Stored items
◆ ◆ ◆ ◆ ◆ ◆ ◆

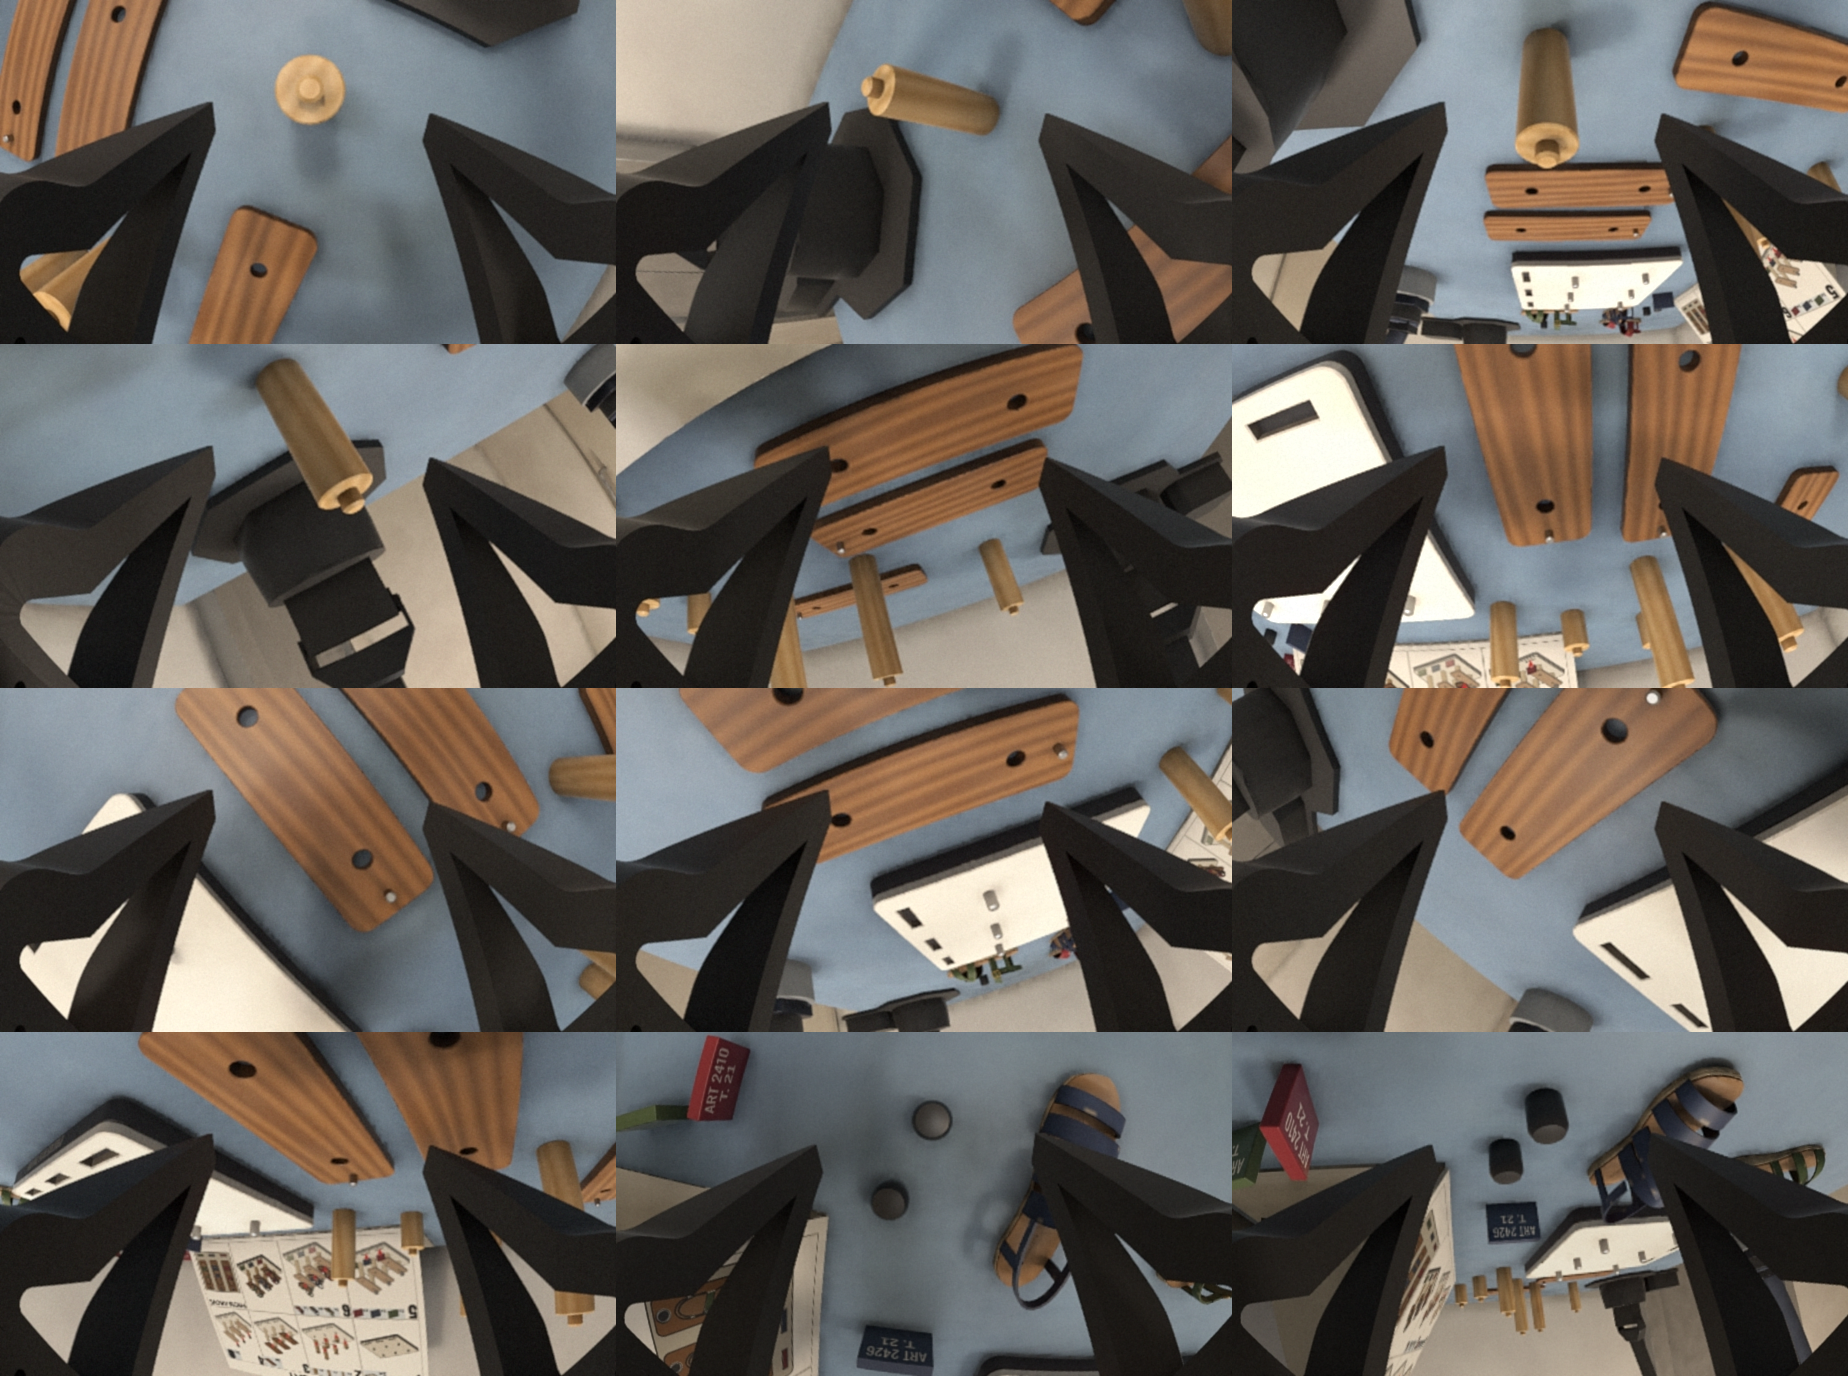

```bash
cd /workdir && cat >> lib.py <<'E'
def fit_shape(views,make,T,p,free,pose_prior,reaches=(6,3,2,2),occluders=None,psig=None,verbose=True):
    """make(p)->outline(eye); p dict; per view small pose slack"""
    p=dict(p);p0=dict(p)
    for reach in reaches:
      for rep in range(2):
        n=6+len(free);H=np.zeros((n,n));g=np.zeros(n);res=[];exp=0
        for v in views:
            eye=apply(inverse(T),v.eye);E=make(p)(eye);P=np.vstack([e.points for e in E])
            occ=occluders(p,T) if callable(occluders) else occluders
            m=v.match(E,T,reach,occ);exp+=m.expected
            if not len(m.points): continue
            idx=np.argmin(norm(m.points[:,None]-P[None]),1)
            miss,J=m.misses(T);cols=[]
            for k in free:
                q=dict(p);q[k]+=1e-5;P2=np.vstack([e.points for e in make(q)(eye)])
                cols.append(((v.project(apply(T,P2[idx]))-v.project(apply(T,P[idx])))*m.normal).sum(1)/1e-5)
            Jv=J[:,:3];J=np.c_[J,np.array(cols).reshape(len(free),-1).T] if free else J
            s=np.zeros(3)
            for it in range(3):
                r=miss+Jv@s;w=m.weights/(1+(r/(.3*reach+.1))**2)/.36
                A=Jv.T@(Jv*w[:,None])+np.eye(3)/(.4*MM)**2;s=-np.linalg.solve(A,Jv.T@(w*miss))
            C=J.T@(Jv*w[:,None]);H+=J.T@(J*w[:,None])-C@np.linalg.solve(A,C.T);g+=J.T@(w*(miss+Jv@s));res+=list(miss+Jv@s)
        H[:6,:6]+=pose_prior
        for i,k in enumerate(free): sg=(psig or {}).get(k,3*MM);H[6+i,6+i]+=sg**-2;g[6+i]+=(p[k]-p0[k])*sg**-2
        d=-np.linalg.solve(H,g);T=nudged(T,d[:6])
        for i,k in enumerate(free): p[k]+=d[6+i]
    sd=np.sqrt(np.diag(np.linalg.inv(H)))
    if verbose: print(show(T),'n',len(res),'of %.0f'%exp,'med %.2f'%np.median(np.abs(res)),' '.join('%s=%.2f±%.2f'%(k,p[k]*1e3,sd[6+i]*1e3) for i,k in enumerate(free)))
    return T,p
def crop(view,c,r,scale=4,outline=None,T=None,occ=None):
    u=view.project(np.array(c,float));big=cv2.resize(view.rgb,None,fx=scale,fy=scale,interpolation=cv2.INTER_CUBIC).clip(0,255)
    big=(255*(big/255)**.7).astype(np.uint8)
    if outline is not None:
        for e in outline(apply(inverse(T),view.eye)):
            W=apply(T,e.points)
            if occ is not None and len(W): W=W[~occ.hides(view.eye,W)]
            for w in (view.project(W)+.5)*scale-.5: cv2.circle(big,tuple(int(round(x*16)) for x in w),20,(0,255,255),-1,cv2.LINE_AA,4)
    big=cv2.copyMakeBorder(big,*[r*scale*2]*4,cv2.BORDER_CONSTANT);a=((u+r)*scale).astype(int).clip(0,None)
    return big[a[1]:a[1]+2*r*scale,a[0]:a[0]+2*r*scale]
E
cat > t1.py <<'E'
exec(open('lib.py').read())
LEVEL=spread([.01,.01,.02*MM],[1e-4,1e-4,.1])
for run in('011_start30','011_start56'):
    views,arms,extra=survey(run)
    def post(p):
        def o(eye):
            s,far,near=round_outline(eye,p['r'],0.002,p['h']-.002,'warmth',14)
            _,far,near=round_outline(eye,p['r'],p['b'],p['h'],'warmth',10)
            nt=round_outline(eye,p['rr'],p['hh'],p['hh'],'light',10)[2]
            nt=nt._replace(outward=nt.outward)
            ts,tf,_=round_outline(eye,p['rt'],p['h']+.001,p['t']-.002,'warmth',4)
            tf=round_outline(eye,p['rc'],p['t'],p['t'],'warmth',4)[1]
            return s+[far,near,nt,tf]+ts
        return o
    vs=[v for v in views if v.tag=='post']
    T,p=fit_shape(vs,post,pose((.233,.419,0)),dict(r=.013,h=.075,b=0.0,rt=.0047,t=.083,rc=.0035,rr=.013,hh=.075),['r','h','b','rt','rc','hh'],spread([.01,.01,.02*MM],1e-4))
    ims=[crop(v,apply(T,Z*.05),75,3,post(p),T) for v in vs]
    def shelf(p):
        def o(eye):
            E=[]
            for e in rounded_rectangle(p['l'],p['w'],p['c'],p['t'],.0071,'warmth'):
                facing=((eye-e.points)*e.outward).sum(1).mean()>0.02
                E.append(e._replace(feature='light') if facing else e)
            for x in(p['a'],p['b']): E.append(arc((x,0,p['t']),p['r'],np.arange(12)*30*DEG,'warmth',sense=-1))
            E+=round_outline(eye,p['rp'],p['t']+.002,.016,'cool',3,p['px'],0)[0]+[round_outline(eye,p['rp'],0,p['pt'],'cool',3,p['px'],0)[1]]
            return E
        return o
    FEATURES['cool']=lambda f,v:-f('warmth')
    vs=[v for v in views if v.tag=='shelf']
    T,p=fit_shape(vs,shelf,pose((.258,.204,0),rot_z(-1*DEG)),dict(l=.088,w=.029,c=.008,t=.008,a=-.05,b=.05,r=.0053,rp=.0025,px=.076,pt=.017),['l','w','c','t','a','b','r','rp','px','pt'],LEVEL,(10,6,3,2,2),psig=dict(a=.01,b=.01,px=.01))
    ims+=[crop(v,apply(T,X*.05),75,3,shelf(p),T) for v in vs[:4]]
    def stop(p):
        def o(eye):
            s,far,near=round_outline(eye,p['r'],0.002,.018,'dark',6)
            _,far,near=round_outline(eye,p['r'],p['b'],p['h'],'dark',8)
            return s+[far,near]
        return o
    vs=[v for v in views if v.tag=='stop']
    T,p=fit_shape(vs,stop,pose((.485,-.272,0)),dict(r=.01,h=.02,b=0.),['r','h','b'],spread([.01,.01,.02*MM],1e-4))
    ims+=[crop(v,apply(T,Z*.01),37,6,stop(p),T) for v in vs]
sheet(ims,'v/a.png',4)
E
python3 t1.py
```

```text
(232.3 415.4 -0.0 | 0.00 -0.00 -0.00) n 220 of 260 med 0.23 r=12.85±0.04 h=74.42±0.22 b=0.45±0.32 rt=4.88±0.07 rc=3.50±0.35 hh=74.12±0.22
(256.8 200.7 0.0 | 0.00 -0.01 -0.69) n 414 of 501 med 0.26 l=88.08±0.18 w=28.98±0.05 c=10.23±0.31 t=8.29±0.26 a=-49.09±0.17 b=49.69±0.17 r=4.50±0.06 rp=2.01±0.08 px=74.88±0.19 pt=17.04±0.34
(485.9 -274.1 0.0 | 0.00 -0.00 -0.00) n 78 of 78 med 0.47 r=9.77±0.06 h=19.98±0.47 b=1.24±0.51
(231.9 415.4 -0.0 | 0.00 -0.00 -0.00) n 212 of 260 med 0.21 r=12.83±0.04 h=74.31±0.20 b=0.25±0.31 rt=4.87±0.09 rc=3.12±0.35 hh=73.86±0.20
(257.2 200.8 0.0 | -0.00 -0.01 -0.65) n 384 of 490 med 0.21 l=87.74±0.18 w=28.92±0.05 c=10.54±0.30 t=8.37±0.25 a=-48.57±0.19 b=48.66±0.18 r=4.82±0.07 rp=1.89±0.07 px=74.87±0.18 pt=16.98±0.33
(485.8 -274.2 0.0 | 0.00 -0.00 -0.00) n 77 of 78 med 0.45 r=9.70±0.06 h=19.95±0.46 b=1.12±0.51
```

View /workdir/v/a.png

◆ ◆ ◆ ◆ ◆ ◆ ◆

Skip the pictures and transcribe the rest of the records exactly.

```bash
cd /workdir && cat >> lib.py <<'E'
def fit_shape(views,make,T,p,free,pose_prior,reaches=(6,3,2,2),occluders=None,psig=None,verbose=True):
    """make(p)->outline(eye); p dict; per view small pose slack"""
    p=dict(p);p0=dict(p)
    for reach in reaches:
      for rep in range(2):
        n=6+len(free);H=np.zeros((n,n));g=np.zeros(n);res=[];exp=0
        for v in views:
            eye=apply(inverse(T),v.eye);E=make(p)(eye);P=np.vstack([e.points for e in E])
            occ=occluders(p,T) if callable(occluders) else occluders
            m=v.match(E,T,reach,occ);exp+=m.expected
            if not len(m.points): continue
            idx=np.argmin(norm(m.points[:,None]-P[None]),1)
            miss,J=m.misses(T);cols=[]
            for k in free:
                q=dict(p);q[k]+=1e-5;P2=np.vstack([e.points for e in make(q)(eye)])
                cols.append(((v.project(apply(T,P2[idx]))-v.project(apply(T,P[idx])))*m.normal).sum(1)/1e-5)
            Jv=J[:,:3];J=np.c_[J,np.array(cols).reshape(len(free),-1).T] if free else J
            s=np.zeros(3)
            for it in range(3):
                r=miss+Jv@s;w=m.weights/(1+(r/(.3*reach+.1))**2)/.36
                A=Jv.T@(Jv*w[:,None])+np.eye(3)/(.4*MM)**2;s=-np.linalg.solve(A,Jv.T@(w*miss))
            C=J.T@(Jv*w[:,None]);H+=J.T@(J*w[:,None])-C@np.linalg.solve(A,C.T);g+=J.T@(w*(miss+Jv@s));res+=list(miss+Jv@s)
        H[:6,:6]+=pose_prior
        for i,k in enumerate(free): sg=(psig or {}).get(k,3*MM);H[6+i,6+i]+=sg**-2;g[6+i]+=(p[k]-p0[k])*sg**-2
        d=-np.linalg.solve(H,g);T=nudged(T,d[:6])
        for i,k in enumerate(free): p[k]+=d[6+i]
    sd=np.sqrt(np.diag(np.linalg.inv(H)))
    if verbose: print(show(T),'n',len(res),'of %.0f'%exp,'med %.2f'%np.median(np.abs(res)),' '.join('%s=%.2f±%.2f'%(k,p[k]*1e3,sd[6+i]*1e3) for i,k in enumerate(free)))
    return T,p
def crop(view,c,r,scale=4,outline=None,T=None,occ=None):
    u=view.project(np.array(c,float));big=cv2.resize(view.rgb,None,fx=scale,fy=scale,interpolation=cv2.INTER_CUBIC).clip(0,255)
    big=(255*(big/255)**.7).astype(np.uint8)
    if outline is not None:
        for e in outline(apply(inverse(T),view.eye)):
            W=apply(T,e.points)
            if occ is not None and len(W): W=W[~occ.hides(view.eye,W)]
            for w in (view.project(W)+.5)*scale-.5: cv2.circle(big,tuple(int(round(x*16)) for x in w),20,(0,255,255),-1,cv2.LINE_AA,4)
    big=cv2.copyMakeBorder(big,*[r*scale*2]*4,cv2.BORDER_CONSTANT);a=((u+r)*scale).astype(int).clip(0,None)
    return big[a[1]:a[1]+2*r*scale,a[0]:a[0]+2*r*scale]
E
cat > t1.py <<'E'
exec(open('lib.py').read())
LEVEL=spread([.01,.01,.02*MM],[1e-4,1e-4,.1])
for run in('011_start30','011_start56'):
    views,arms,extra=survey(run)
    def post(p):
        def o(eye):
            s,far,near=round_outline(eye,p['r'],0.002,p['h']-.002,'warmth',14)
            _,far,near=round_outline(eye,p['r'],p['b'],p['h'],'warmth',10)
            nt=round_outline(eye,p['rr'],p['hh'],p['hh'],'light',10)[2]
            nt=nt._replace(outward=nt.outward)
            ts,tf,_=round_outline(eye,p['rt'],p['h']+.001,p['t']-.002,'warmth',4)
            tf=round_outline(eye,p['rc'],p['t'],p['t'],'warmth',4)[1]
            return s+[far,near,nt,tf]+ts
        return o
    vs=[v for v in views if v.tag=='post']
    T,p=fit_shape(vs,post,pose((.233,.419,0)),dict(r=.013,h=.075,b=0.0,rt=.0047,t=.083,rc=.0035,rr=.013,hh=.075),['r','h','b','rt','rc','hh'],spread([.01,.01,.02*MM],1e-4))
    ims=[crop(v,apply(T,Z*.05),75,3,post(p),T) for v in vs]
    def shelf(p):
        def o(eye):
            E=[]
            for e in rounded_rectangle(p['l'],p['w'],p['c'],p['t'],.0071,'warmth'):
                facing=((eye-e.points)*e.outward).sum(1).mean()>0.02
                E.append(e._replace(feature='light') if facing else e)
            for x in(p['a'],p['b']): E.append(arc((x,0,p['t']),p['r'],np.arange(12)*30*DEG,'warmth',sense=-1))
            E+=round_outline(eye,p['rp'],p['t']+.002,.016,'cool',3,p['px'],0)[0]+[round_outline(eye,p['rp'],0,p['pt'],'cool',3,p['px'],0)[1]]
            return E
        return o
    FEATURES['cool']=lambda f,v:-f('warmth')
    vs=[v for v in views if v.tag=='shelf']
    T,p=fit_shape(vs,shelf,pose((.258,.204,0),rot_z(-1*DEG)),dict(l=.088,w=.029,c=.008,t=.008,a=-.05,b=.05,r=.0053,rp=.0025,px=.076,pt=.017),['l','w','c','t','a','b','r','rp','px','pt'],LEVEL,(10,6,3,2,2),psig=dict(a=.01,b=.01,px=.01))
    ims+=[crop(v,apply(T,X*.05),75,3,shelf(p),T) for v in vs[:4]]
    def stop(p):
        def o(eye):
            s,far,near=round_outline(eye,p['r'],0.002,.018,'dark',6)
            _,far,near=round_outline(eye,p['r'],p['b'],p['h'],'dark',8)
            return s+[far,near]
        return o
    vs=[v for v in views if v.tag=='stop']
    T,p=fit_shape(vs,stop,pose((.485,-.272,0)),dict(r=.01,h=.02,b=0.),['r','h','b'],spread([.01,.01,.02*MM],1e-4))
    ims+=[crop(v,apply(T,Z*.01),37,6,stop(p),T) for v in vs]
sheet(ims,'v/a.png',4)
E
python3 t1.py
```

```text
(232.3 415.4 -0.0 | 0.00 -0.00 -0.00) n 220 of 260 med 0.23 r=12.85±0.04 h=74.42±0.22 b=0.45±0.32 rt=4.88±0.07 rc=3.50±0.35 hh=74.12±0.22
(256.8 200.7 0.0 | 0.00 -0.01 -0.69) n 414 of 501 med 0.26 l=88.08±0.18 w=28.98±0.05 c=10.23±0.31 t=8.29±0.26 a=-49.09±0.17 b=49.69±0.17 r=4.50±0.06 rp=2.01±0.08 px=74.88±0.19 pt=17.04±0.34
(485.9 -274.1 0.0 | 0.00 -0.00 -0.00) n 78 of 78 med 0.47 r=9.77±0.06 h=19.98±0.47 b=1.24±0.51
(231.9 415.4 -0.0 | 0.00 -0.00 -0.00) n 212 of 260 med 0.21 r=12.83±0.04 h=74.31±0.20 b=0.25±0.31 rt=4.87±0.09 rc=3.12±0.35 hh=73.86±0.20
(257.2 200.8 0.0 | -0.00 -0.01 -0.65) n 384 of 490 med 0.21 l=87.74±0.18 w=28.92±0.05 c=10.54±0.30 t=8.37±0.25 a=-48.57±0.19 b=48.66±0.18 r=4.82±0.07 rp=1.89±0.07 px=74.87±0.18 pt=16.98±0.33
(485.8 -274.2 0.0 | 0.00 -0.00 -0.00) n 77 of 78 med 0.45 r=9.70±0.06 h=19.95±0.46 b=1.12±0.51
```

View /workdir/v/a.png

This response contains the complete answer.